The textile industry which is reeling under the increased cost of doing business because of rising interest rates, hiking utility prices and myriad of other factors and accruing losses, wants government to lay down some strategy, on the pattern of the US bankruptcies laws, in order to allow the loss-making mills close down and their sponsors to exit from the business honourably. But no progress has so far been made.
“In the absence of an exit strategy, a big number of mills have already accumulated huge losses and defaulting on their private and bank debts. If nothing is done to allow them dignified exit, the government would have to once again come up with yet another BPD-29 style incentive for cleaning up the banks’ balance-sheets,” said a knitwear exporter on condition of anonymity.
Adil said, the banks were reluctant to write off bad loans because the central bank’s circular number six issued in June last year.
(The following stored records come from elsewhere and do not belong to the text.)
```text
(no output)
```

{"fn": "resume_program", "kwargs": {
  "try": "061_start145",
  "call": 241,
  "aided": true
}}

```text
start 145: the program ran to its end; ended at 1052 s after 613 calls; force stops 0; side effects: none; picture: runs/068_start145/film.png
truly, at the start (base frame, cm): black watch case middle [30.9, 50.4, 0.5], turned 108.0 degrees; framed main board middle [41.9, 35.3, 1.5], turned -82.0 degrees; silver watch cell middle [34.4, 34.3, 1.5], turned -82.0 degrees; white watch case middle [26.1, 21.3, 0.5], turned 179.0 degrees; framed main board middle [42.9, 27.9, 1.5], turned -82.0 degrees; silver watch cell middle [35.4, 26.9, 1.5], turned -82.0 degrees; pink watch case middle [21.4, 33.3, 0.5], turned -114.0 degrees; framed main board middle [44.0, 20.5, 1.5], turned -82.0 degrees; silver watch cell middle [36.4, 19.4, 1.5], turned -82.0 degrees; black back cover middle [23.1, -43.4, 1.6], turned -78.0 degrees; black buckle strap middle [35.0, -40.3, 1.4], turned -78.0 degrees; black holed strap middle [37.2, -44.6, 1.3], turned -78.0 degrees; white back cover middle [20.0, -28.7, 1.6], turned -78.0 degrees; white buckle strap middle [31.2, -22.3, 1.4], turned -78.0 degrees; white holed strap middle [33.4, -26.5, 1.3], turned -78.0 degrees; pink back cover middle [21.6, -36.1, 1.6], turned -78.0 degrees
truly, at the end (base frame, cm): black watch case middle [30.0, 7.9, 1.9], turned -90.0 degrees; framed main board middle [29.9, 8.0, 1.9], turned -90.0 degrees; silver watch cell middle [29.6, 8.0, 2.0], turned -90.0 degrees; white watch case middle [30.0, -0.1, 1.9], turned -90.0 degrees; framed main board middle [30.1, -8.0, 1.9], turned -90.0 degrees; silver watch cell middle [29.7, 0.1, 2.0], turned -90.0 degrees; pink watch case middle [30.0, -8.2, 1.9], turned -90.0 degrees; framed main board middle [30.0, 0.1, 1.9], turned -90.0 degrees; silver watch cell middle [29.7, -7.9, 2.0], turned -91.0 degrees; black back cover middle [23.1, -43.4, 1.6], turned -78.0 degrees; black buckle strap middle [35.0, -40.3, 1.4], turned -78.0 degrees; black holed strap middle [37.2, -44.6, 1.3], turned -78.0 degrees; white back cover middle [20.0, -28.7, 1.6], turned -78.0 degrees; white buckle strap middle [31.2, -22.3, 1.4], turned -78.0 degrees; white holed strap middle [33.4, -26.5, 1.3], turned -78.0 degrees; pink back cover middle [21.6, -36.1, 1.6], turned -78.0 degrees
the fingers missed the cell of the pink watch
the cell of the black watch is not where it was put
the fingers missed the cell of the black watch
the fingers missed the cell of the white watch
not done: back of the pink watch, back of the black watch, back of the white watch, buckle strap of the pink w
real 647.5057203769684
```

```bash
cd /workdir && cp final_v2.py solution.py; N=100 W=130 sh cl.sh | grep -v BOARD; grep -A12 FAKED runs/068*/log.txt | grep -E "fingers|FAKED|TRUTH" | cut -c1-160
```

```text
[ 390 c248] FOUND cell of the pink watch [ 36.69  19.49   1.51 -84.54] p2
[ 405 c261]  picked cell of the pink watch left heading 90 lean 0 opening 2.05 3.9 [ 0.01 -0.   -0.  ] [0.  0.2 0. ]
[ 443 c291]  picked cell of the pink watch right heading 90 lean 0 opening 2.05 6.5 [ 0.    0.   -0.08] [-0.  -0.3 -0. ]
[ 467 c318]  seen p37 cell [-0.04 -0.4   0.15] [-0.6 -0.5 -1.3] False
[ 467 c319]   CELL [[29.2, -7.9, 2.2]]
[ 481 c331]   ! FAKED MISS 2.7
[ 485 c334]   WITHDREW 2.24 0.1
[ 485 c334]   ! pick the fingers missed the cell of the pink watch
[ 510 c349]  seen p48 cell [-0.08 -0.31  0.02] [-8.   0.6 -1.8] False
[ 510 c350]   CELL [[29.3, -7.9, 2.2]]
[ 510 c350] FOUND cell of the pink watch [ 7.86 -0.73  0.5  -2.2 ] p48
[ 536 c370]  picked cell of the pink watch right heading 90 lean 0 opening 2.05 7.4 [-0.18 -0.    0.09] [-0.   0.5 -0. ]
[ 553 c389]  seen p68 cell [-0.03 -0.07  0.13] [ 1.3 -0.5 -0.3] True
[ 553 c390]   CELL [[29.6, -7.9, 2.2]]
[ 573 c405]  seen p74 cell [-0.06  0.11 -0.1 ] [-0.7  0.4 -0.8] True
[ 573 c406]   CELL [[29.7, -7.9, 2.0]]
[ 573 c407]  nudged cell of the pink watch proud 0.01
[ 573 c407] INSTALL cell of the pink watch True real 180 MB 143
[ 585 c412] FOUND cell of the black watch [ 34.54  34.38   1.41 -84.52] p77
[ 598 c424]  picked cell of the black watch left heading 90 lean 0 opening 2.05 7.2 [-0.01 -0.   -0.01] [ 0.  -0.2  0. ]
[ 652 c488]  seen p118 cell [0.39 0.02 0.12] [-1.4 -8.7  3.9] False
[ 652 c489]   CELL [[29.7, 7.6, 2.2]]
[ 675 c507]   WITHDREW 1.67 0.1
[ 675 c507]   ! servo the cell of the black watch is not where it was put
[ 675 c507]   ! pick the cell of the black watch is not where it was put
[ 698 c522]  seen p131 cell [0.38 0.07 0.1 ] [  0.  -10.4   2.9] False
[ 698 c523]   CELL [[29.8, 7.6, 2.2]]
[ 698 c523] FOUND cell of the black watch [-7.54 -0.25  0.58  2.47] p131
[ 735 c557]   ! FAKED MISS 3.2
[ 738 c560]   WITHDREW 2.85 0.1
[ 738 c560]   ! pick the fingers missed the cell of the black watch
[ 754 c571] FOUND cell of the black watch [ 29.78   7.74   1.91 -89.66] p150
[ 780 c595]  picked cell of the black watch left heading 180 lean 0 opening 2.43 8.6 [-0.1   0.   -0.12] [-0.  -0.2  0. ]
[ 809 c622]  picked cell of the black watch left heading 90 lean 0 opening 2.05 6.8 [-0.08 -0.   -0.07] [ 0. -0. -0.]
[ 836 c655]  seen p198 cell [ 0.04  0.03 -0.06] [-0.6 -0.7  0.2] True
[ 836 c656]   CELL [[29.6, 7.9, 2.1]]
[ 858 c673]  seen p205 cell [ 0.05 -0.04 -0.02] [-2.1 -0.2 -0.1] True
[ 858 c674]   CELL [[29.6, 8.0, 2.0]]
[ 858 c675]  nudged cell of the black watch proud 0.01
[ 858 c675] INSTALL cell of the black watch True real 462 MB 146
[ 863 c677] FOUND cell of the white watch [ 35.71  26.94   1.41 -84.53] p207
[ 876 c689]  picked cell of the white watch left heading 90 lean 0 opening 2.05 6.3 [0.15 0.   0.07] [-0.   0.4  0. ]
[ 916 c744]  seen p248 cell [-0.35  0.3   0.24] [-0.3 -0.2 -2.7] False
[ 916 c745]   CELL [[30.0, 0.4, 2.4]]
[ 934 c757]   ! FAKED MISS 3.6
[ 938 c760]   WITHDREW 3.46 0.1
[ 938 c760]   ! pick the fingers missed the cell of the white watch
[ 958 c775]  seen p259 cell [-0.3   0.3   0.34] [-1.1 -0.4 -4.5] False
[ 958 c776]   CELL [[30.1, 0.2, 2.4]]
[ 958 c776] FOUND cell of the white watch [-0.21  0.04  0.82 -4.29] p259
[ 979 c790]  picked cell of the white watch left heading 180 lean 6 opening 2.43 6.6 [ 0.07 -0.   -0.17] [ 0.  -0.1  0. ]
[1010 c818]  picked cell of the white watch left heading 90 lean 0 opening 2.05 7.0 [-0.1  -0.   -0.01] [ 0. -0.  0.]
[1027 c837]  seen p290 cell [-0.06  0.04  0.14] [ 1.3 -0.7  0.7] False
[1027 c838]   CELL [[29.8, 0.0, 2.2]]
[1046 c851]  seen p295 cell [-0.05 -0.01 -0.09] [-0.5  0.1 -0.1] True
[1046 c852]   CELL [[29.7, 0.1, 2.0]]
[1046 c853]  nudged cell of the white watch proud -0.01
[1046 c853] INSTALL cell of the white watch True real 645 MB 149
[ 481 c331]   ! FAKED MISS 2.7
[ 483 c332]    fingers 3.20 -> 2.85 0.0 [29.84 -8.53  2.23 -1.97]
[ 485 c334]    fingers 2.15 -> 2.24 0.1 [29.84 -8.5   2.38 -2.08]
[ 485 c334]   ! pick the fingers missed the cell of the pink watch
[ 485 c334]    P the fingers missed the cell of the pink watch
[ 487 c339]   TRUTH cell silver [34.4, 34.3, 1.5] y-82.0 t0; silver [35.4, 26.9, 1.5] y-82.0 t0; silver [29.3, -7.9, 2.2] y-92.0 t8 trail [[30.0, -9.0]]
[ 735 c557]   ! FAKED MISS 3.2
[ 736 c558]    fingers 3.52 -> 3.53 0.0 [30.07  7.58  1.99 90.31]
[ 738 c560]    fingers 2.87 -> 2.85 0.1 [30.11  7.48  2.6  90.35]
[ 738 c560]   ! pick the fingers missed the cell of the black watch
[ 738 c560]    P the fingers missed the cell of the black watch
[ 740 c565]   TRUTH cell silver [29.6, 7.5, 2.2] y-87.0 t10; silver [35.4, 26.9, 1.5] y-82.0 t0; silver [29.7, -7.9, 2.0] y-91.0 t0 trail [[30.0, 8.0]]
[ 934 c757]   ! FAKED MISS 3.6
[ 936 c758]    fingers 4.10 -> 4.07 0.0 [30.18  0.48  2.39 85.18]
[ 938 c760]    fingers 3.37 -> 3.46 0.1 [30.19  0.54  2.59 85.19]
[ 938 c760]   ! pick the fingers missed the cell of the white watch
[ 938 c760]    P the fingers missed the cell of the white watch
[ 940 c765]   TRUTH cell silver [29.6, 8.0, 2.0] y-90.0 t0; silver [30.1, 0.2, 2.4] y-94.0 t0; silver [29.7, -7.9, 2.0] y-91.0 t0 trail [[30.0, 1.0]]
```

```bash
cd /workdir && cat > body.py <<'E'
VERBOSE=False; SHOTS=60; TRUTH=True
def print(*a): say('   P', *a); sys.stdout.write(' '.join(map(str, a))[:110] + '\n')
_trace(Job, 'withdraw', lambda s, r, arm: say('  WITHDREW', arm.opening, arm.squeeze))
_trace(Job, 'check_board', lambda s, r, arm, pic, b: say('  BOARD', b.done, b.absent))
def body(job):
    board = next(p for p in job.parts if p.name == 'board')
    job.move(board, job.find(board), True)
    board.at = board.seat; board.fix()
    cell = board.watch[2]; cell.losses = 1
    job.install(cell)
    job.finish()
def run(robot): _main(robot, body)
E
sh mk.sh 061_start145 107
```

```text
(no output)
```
The order prohibits the banks from writing off loans where forced sale value of securities held by them is more than the recoverable outstanding amount. If the banks wrote off loans in such cases, they would be answerable to the State Bank. If they didn’t they risked gathering bad loans on their balance-sheets, he said. “If the government wants to promote investment in the manufacturing sector, it would have to remove the criminal provisions from the banking recovery laws and give powers to settlement committees like the Committee for Restructuring of Sick Industrial Units. Otherwise we should forget any substantial investment in the industry in the future,” he warned.